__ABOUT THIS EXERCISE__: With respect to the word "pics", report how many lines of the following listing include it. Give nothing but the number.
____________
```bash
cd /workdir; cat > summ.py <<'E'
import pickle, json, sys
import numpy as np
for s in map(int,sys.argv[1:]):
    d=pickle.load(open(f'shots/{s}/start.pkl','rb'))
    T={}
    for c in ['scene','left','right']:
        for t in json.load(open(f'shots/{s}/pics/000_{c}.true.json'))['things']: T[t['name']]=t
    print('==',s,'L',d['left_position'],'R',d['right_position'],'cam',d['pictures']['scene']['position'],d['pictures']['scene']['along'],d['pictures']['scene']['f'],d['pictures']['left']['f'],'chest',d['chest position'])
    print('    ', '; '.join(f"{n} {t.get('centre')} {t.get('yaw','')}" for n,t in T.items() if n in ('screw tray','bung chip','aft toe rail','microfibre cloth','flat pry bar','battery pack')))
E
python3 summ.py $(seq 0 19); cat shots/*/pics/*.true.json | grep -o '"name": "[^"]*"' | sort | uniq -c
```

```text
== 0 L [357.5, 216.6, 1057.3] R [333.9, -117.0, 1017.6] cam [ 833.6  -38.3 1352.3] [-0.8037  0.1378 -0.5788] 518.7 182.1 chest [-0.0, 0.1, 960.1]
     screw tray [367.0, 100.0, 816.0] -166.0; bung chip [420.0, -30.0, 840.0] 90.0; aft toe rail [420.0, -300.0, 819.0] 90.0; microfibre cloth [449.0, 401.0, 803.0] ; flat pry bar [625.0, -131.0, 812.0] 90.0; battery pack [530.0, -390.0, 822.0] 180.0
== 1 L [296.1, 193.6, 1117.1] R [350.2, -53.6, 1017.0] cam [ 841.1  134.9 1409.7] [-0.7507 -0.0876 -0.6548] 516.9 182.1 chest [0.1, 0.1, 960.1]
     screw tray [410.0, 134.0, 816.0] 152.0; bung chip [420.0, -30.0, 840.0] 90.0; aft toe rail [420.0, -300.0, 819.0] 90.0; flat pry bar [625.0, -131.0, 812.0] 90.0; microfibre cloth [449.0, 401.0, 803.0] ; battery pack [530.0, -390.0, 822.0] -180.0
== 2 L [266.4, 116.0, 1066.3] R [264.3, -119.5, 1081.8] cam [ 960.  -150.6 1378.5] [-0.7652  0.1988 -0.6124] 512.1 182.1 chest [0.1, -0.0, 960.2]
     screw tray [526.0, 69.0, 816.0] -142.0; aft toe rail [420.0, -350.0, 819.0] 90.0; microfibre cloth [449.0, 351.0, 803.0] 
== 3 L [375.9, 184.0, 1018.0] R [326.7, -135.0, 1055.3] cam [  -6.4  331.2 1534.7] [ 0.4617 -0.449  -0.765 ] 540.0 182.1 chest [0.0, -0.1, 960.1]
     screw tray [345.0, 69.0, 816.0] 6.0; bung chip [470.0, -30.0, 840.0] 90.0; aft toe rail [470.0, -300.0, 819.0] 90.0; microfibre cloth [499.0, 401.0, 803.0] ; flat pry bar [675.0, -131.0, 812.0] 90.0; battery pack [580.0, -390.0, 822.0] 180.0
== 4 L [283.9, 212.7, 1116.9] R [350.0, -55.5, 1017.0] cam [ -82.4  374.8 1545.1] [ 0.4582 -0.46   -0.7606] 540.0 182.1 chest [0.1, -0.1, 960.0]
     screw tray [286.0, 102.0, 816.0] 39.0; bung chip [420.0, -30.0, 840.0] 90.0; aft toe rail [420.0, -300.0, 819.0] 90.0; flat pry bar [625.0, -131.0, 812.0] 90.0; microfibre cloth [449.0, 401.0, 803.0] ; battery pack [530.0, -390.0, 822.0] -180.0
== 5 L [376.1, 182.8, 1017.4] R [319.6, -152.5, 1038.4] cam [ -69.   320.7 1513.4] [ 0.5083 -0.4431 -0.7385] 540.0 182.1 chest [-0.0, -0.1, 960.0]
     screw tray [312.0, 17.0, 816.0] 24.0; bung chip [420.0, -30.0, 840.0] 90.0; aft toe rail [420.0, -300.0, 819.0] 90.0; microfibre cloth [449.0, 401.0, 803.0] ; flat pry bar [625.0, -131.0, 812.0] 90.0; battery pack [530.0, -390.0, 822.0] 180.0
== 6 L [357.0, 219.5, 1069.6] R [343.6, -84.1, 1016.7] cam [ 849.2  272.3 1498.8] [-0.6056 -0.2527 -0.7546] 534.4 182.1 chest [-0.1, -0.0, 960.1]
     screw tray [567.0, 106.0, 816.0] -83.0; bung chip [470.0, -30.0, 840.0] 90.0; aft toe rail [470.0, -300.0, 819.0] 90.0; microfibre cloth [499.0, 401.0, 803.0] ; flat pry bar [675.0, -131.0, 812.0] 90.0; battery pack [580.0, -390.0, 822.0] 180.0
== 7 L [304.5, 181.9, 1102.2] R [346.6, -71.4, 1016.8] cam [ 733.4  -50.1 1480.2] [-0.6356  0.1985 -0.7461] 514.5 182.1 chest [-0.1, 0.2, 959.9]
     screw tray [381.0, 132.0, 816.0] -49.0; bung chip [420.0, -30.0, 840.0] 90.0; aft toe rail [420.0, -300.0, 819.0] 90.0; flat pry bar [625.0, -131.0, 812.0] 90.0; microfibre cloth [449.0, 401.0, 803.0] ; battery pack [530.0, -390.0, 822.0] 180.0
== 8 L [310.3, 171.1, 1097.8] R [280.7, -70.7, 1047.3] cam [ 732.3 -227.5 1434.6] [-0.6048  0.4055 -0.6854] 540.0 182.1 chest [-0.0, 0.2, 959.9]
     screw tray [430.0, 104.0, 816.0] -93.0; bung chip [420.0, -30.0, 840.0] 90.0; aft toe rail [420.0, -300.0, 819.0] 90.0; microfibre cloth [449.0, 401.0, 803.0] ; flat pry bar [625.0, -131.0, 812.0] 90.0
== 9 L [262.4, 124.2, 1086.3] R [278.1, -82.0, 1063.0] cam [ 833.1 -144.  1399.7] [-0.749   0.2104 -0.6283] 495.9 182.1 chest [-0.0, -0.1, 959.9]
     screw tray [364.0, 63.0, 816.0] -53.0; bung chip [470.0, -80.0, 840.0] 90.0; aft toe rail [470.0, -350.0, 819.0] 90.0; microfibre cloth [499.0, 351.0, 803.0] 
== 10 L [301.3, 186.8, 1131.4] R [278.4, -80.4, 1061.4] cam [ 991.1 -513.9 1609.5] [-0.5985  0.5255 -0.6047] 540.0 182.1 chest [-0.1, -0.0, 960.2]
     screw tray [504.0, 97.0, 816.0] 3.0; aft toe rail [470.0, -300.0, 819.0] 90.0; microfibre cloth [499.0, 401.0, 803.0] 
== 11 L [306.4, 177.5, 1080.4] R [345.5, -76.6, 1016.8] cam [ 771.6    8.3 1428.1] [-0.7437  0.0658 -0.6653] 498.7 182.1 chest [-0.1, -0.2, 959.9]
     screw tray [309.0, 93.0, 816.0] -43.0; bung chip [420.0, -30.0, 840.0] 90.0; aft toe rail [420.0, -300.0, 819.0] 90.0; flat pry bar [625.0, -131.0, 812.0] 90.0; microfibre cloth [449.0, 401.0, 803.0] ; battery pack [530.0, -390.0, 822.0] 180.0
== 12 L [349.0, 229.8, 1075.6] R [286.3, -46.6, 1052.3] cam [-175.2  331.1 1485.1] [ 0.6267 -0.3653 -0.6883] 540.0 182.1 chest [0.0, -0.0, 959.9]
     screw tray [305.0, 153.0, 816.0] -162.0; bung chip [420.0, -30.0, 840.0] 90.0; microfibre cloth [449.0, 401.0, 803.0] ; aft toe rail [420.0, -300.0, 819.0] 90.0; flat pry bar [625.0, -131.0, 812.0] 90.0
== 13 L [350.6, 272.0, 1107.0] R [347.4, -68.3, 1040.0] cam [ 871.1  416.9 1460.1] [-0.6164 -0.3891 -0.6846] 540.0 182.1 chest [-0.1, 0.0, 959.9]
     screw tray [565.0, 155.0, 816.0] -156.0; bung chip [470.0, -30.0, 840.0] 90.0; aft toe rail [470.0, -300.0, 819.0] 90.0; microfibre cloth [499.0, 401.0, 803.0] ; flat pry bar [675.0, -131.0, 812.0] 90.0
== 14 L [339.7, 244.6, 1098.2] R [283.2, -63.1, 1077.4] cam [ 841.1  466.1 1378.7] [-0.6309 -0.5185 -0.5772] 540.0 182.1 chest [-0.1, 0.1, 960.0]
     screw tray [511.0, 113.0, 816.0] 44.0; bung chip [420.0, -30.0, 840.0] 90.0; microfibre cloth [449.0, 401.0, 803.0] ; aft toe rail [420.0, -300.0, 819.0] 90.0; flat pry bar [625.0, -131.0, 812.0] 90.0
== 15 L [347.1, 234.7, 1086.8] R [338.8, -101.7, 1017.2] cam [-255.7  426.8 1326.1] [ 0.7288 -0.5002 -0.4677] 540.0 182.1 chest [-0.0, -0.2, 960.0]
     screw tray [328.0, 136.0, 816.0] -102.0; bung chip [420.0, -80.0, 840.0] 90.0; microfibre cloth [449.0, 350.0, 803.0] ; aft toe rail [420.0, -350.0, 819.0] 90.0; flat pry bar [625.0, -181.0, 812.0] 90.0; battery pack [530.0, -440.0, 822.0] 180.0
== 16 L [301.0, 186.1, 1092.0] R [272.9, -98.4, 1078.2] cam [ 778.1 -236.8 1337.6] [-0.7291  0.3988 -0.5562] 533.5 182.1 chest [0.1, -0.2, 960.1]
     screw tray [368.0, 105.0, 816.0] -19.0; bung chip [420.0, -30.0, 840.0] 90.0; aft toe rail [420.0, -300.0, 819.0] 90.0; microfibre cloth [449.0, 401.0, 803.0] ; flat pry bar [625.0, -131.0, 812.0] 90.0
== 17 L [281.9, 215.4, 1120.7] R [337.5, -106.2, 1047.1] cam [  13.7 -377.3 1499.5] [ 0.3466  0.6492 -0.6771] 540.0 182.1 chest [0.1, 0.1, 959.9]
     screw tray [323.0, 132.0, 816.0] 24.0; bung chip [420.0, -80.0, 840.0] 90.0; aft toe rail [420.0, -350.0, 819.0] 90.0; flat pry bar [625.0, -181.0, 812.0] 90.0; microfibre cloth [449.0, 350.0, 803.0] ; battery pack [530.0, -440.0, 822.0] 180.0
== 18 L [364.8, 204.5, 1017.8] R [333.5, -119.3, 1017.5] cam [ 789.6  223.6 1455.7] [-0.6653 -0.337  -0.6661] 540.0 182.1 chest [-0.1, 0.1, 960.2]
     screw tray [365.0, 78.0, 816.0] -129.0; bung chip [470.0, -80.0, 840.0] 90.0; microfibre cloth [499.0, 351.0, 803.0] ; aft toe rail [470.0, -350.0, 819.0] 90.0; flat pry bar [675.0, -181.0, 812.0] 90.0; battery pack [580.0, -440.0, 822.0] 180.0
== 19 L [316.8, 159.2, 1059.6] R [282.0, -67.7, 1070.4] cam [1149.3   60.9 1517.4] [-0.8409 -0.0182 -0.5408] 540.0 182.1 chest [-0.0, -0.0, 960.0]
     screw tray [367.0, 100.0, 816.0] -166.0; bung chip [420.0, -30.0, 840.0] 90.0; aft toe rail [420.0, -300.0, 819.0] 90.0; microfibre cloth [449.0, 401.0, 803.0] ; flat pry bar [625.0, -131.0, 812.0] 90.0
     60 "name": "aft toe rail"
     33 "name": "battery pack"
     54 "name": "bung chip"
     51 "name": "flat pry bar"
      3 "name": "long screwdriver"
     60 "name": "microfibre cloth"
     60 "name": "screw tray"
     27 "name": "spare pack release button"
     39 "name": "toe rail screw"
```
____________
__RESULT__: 2